Express delivery saves postmaster
Speed is important to have the best chance to survive a heart attack.
New Richmond Postmaster Joe Bolder found that out last week, when he suffered a major attack while at work.
"I wasn't an impressive health specimen, but I wasn't unhealthy either," Bolder said as he prepared to leave United Hospital last Thursday. "It was a huge wake-up call for me."
Bolder, 52, started out his work day May 19 with what he thought was indigestion. He popped a few antacid tablets and eventually the pain in his chest went away.
"I didn't have some of the classic symptoms," he said. "My arms weren't numb or anything. I never would have guessed it was a heart attack."
The next day, he was back at work and the pain returned. This time Bolder was feeling very ill and he was sweating profusely.
A co-worker asked if the local Post Office chief if he was all right, and Bolder responded that he was. They agreed to head to the clinic, however, to get checked out.
When Bolder got up to go, he fainted to the floor. Employees called 911 and the clock started ticking on the emergency.
"The ambulance was there right away," Bolder recalled.
Mary Kay Rice, a paramedic with the crew, was among those who responded to the scene. The crew determined that Bolder was suffering a heart attack and they decided to use the local air ambulance to transfer the postmaster to United Hospital and St. Paul Heart Clinic.
"It was just wham, bam and I was on my way," Bolder said.
The immediate decision to airlift Bolder is a new trend in treating heart attack victims.
Dr. Kenneth Baran, medical director of St. Paul Heart Clinic's catheterization lab, said he encourages paramedics to make the call if a patient shows signs of a heart attack.

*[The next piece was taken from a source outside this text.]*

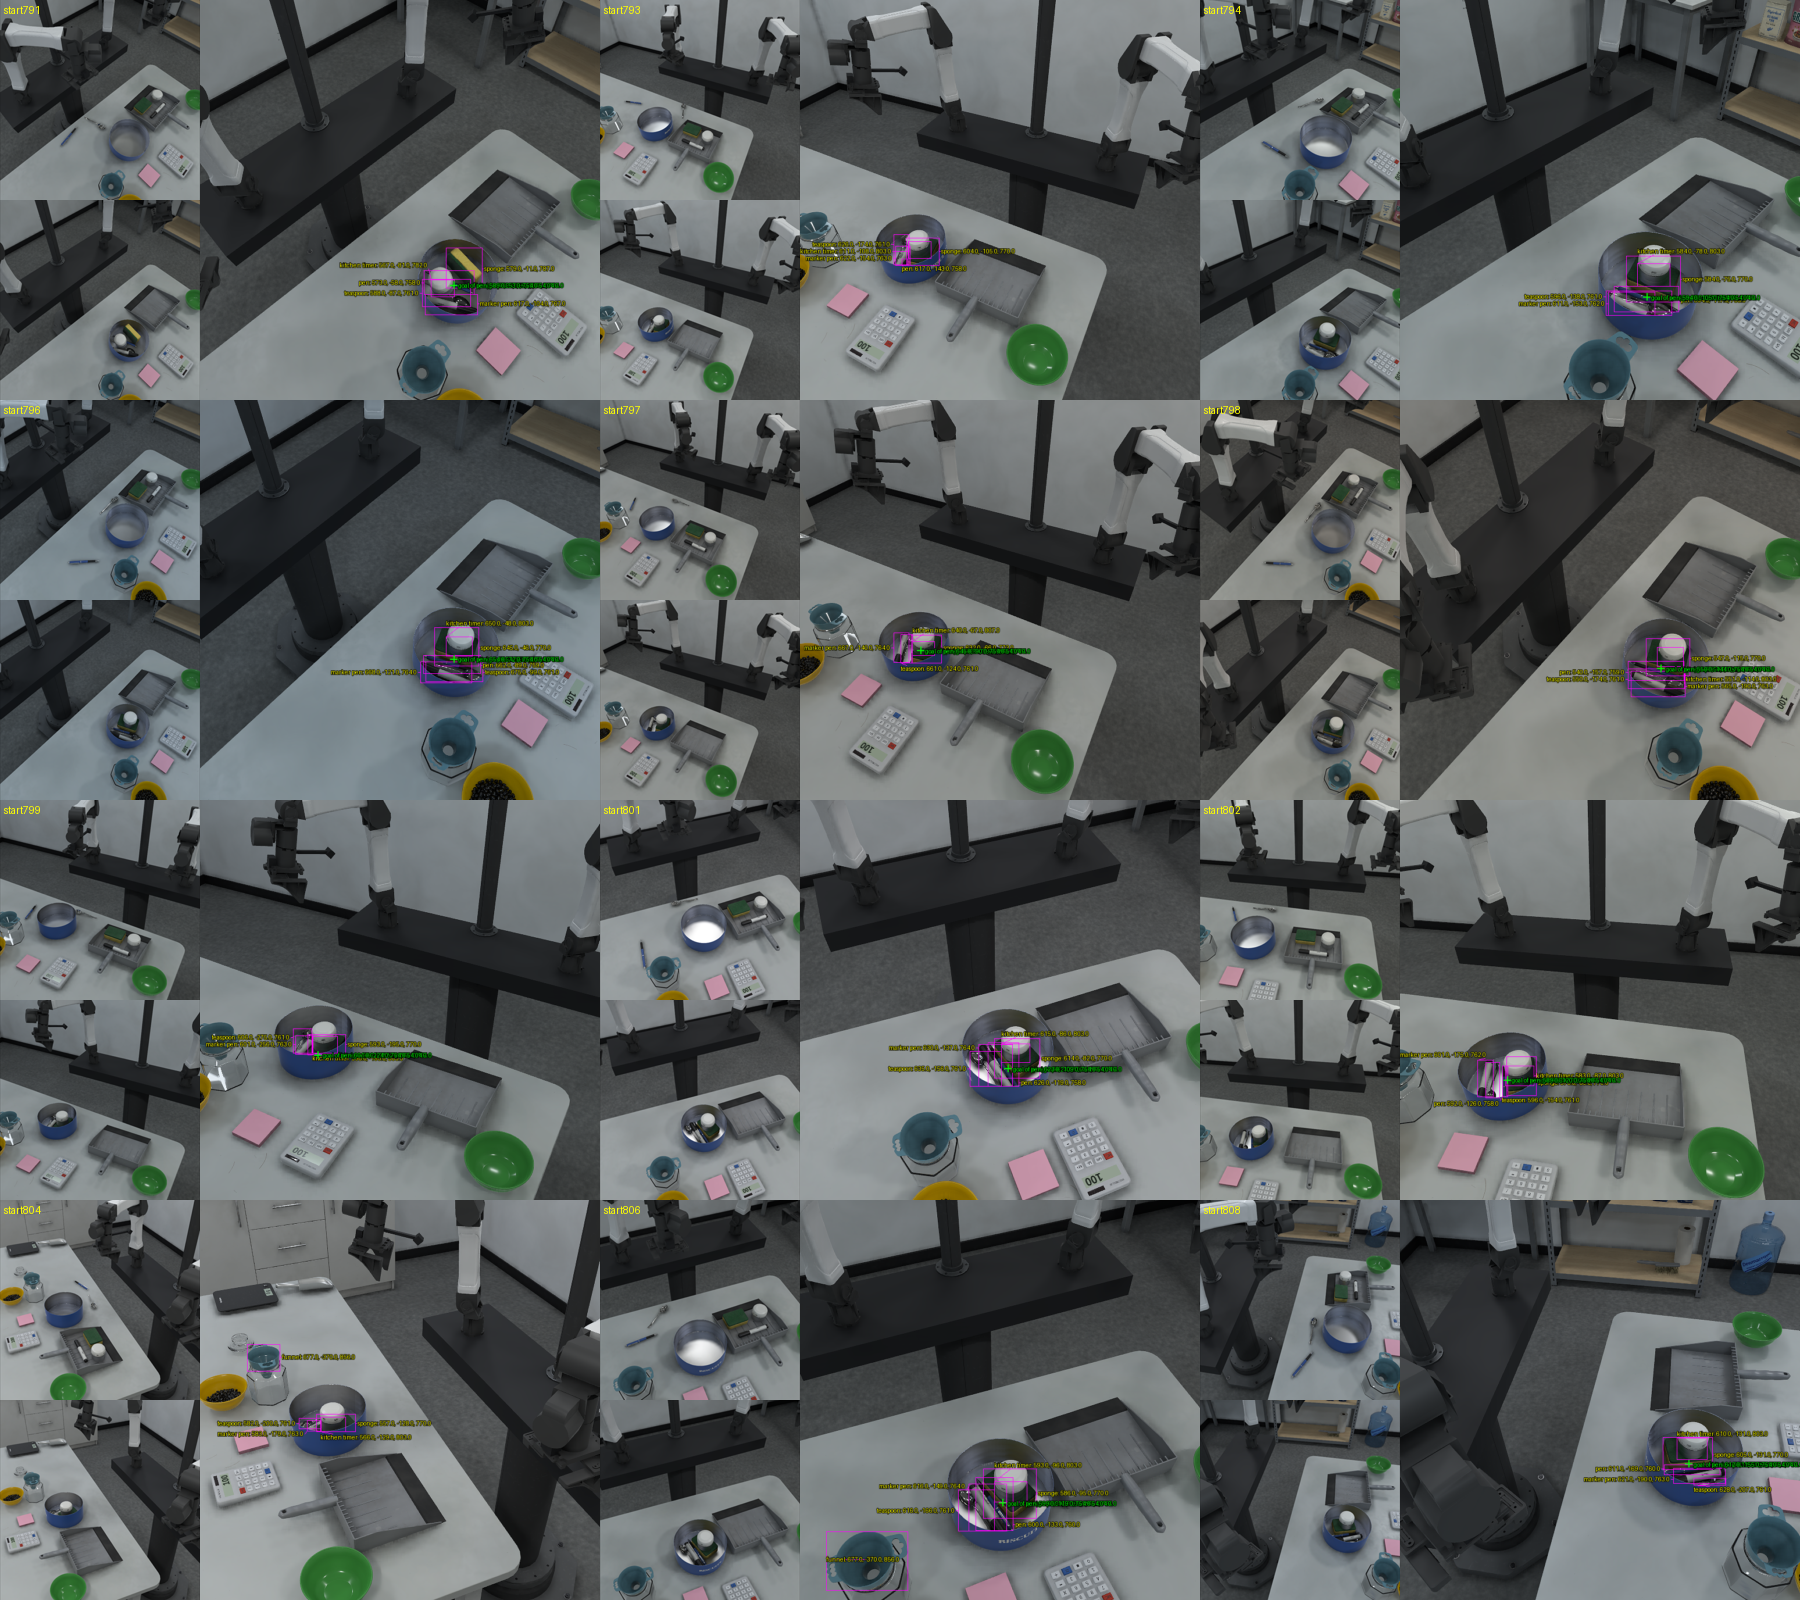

"If they're comfortable enough with the decision, we skip the local emergency room and we skip the emergency room at United," he said. "We bring the patient straight into the cath lab."
Bypassing the traditional emergency route can save one to two hours, Baran said, which is a lot of time when you're dealing with a heart attack.
"That can mean the difference between going home in a couple days and going out feet first," he said. "You can usually save the heart muscle."
The direct to the lab approach worked well in Bolder's case. He was on LifeLink helicopter within a half hour and getting his arteries opened up shortly afterward. From the scene to "balloon time," as Baran said, only about an hour had elapsed.
"I felt better 20 minutes after the surgery was done," Bolder said.
"It's a great story for him," Baran said. "This kind of thing is not happening in many places in the country."
Baran said traditionalists complain that medical doctors should be diagnosing heart attacks, not paramedics.
And while sometimes the ambulance crews misdiagnose the situation, causing the cath lab to mobilize unnecessarily, it's worth the extra effort even if a mistake is made, Baran said.
"They're usually pretty accurate," he said. "So far, it's worked well."
Of the 250 cath procedures the hospital completed last year, more than half were initiated by paramedics in the field who mobilized the cath crew early on.
Those impressive numbers will be part of Baran's presentation before the American Heart Association in November. He hopes to convince others in the medical profession that a speeded up process will save more lives.
Count Bolder as one of those satisfied customers who has a story to tell.
By the time his surgery was completed, Bolder had four stents placed in his arteries. One artery was completely blocked, which caused the attack.
"I was shocked when I got out of surgery," he said. "There is no heart disease in my family at all. At my last check-up, when I was 50, they said I had higher than normal cholesterol -- I took some medication for awhile and was fine."
Bolder admitted that he smokes, a habit which ended with his quick trip to surgery last week.
Doctors have directed him to change his diet, get more exercise and take medication to give his heart a fighting chance in the future.
Bolder was discharged from the hospital on Thursday, just a couple days after his medical emergency. Doctors told Bolder his heart muscle wasn't damaged as a result of the event, thanks to the speed of treatment.
The lack of damage to the muscle will help Bolder recover and return to normal activity quickly. He's grateful to not be one of the statistics of younger people dying of a surprise heart attack.
"You hear about it all the time, people dying in their 50s," he said. "Because of the quickness of the responders, they were able to save me."